JPHMP Direct: How are other international students at the University at Albany responding to the pandemic?

Bahareh Ansari: It is a difficult time for everyone, especially international students. It is very common for international students to miss their families and feel lonely in the host country. Most of the time, these feelings of loneliness can be resolved with friends hanging out or going out together. But now that the pandemic is forcing us to stay home and practice social distancing, we can expect to see a rise in such feelings among international students.

JPHMP Direct: The University at Albany, like many other universities, has shifted from classroom instruction to online instruction.
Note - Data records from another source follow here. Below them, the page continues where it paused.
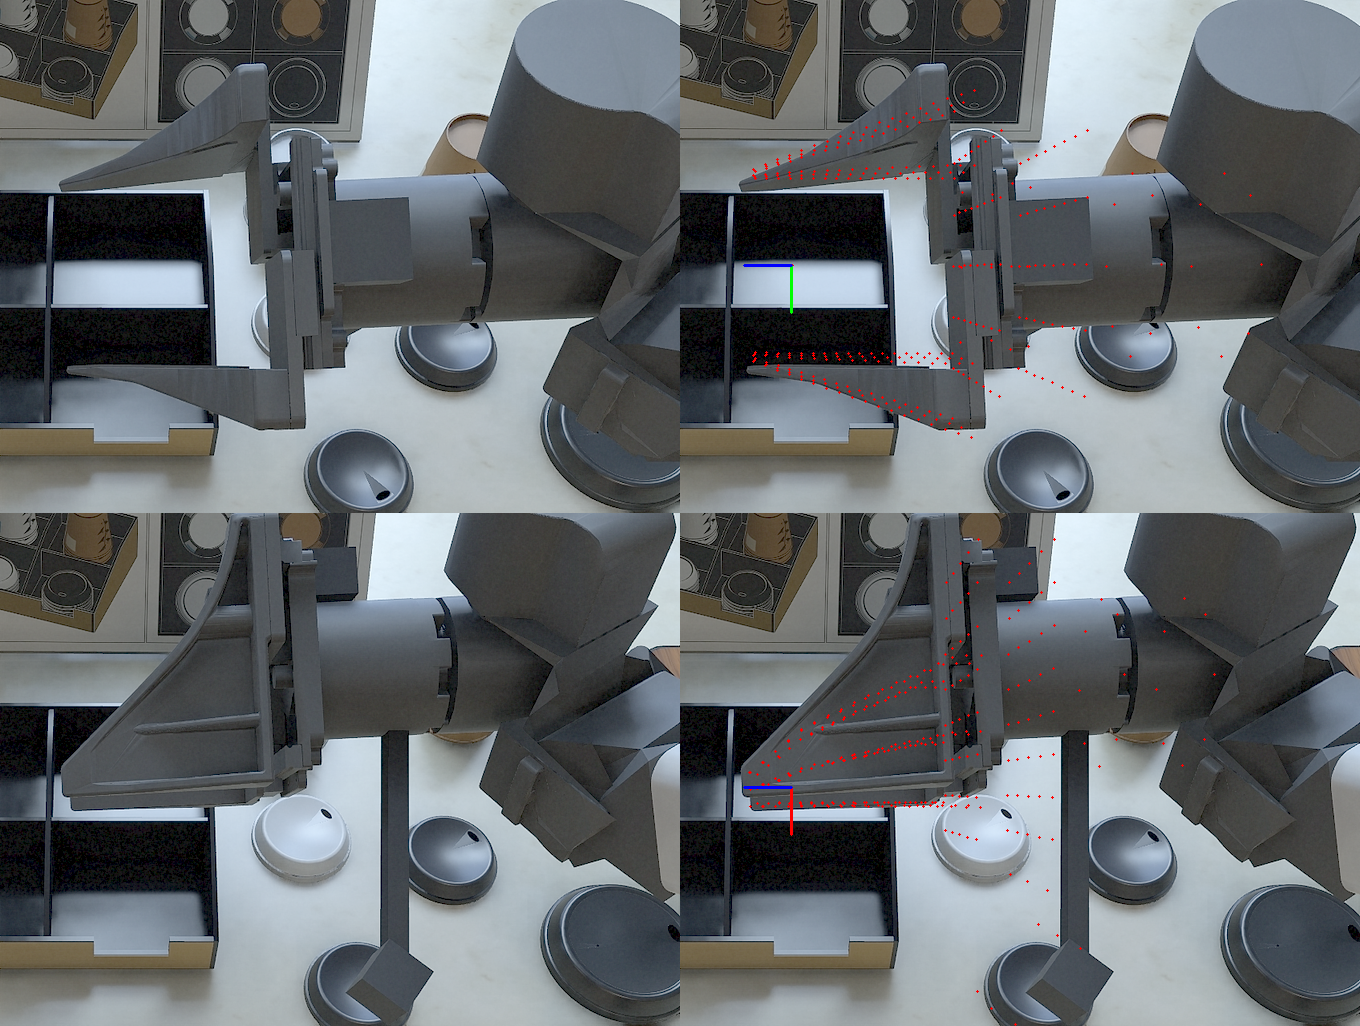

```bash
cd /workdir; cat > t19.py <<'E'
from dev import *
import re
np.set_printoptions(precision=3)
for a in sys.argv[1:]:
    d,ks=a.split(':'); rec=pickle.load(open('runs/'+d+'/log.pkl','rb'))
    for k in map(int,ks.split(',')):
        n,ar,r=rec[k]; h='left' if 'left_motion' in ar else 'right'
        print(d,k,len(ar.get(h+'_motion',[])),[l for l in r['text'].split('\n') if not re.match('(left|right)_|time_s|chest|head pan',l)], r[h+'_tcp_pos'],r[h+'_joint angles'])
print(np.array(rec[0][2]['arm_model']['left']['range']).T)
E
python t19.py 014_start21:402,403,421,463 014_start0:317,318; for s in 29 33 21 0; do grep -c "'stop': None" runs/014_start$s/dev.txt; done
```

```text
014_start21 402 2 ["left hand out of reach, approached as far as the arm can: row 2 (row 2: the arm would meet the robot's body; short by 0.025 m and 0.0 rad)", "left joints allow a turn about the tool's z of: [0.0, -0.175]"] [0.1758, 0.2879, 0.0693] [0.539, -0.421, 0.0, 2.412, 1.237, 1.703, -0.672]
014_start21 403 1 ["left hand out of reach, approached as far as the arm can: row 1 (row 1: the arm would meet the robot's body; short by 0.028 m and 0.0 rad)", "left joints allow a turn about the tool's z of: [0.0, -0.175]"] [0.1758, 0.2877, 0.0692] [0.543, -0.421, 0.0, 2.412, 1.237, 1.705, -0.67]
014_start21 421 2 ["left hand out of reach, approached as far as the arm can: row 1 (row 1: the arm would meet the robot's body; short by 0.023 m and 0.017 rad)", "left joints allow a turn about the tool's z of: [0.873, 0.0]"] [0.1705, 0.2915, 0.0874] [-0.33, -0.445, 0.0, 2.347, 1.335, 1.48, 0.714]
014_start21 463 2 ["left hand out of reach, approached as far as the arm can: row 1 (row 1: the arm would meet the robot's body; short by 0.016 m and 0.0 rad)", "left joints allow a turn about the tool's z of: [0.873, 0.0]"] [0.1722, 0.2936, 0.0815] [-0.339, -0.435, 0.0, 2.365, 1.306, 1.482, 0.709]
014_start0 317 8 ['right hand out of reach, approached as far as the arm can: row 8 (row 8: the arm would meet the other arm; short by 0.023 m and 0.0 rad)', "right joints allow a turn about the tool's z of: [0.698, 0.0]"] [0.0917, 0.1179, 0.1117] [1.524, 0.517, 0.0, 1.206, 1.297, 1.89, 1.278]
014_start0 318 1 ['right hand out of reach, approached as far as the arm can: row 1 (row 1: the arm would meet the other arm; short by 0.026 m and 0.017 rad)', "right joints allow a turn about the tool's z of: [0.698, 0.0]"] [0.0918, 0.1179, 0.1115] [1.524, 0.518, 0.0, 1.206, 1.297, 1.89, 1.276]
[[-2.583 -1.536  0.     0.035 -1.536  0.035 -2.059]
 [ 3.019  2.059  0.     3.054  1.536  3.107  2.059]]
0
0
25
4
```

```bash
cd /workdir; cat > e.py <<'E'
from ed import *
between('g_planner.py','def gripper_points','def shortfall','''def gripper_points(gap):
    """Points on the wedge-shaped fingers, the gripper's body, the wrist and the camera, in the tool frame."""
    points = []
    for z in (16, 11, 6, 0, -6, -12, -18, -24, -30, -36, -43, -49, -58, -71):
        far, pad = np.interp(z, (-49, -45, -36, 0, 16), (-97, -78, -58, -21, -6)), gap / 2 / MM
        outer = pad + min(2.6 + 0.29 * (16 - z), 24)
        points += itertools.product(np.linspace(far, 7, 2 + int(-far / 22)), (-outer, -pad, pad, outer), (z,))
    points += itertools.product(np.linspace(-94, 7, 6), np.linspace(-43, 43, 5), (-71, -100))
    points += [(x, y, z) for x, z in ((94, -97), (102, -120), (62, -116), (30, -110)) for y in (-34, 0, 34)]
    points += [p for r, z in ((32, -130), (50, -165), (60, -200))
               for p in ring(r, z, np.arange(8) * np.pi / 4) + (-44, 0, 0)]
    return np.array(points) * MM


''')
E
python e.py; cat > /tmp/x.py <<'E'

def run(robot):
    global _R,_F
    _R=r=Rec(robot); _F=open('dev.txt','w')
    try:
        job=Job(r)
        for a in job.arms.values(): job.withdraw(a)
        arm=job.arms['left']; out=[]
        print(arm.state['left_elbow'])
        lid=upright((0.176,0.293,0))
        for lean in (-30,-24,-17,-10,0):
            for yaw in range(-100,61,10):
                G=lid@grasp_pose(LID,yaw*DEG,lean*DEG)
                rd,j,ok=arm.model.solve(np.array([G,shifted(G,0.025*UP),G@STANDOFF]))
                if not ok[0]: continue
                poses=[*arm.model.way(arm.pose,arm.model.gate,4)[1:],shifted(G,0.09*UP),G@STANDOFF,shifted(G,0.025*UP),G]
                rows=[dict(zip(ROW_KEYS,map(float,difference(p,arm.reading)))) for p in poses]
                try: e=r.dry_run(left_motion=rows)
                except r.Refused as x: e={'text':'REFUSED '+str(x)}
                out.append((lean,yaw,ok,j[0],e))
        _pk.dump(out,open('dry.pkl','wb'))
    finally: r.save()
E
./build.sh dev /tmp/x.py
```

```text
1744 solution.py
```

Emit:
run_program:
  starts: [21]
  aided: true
Has the transition presented any additional challenges?

Bahareh Ansari: The online transition has been a challenge for students as much as professors. We all must put additional efforts for learning to work with the technology for participating in classes, preparing class presentations, etc. Also, most graduate students have assistantship responsibilities that have been impacted by the online transition. Some students teach courses or assist professors in teaching courses, and they now have additional responsibilities for course design, online office hours, or substituting exams with papers. Other students have research responsibilities that have been affected by working remotely and having online team meetings.

JPHMP Direct: What can information science teach us about pandemics?

Bahareh Ansari: Nowadays most people get their information from online sources and social media. Online sources can be extremely powerful for educating the public during critical times such as pandemics. These sources provide an incredible platform for health professionals to contact many people in a very short time using engaging media such as videos or visualizations. However, we should not forget that this powerful platform is also available to those who do not have any expertise and may spread misinformation. Information science can help us detect the sources of misinformation or educate the public to check the sources of their news and always be critical about what they hear on social media.

JPHMP Direct: Is there anything else you’d like to add?

Bahareh Ansari: As an international student who has been impacted by this pandemic in many ways, I know that life can be hard during the time of crises. But I found 3 tips that help me going through these hard days, and I would like to share them with other international students.

  1. Always think critically about what you hear on the news. It is very hard to hear bad news about your home country when you are away. Remember that only extreme cases are broadcasted, and most news agencies have political agendas for what they distribute.
  2. Be careful with misinformation on social media and speak about that with your family. Sometimes it is hard to distinguish between information and misinformation. We need to find reliable sources (such as CDC in the United States, and the ministry of health in other countries) and always check their websites before believing what we see on social media.
  3. Stay strong, even if you feel lonely and disconnected. Exercise and meditation can help during these hard times. I am grateful to my friend who shared with me a free fitness app that includes numerous yoga and workout plans. It feels very nice to leave even a couple of minutes a day to focus on your mind and body during these hard times.

JPHMP Direct: That’s excellent advice that we should all take to heart. Thanks so much for your time, Bahareh. Best of luck with your studies during this difficult time.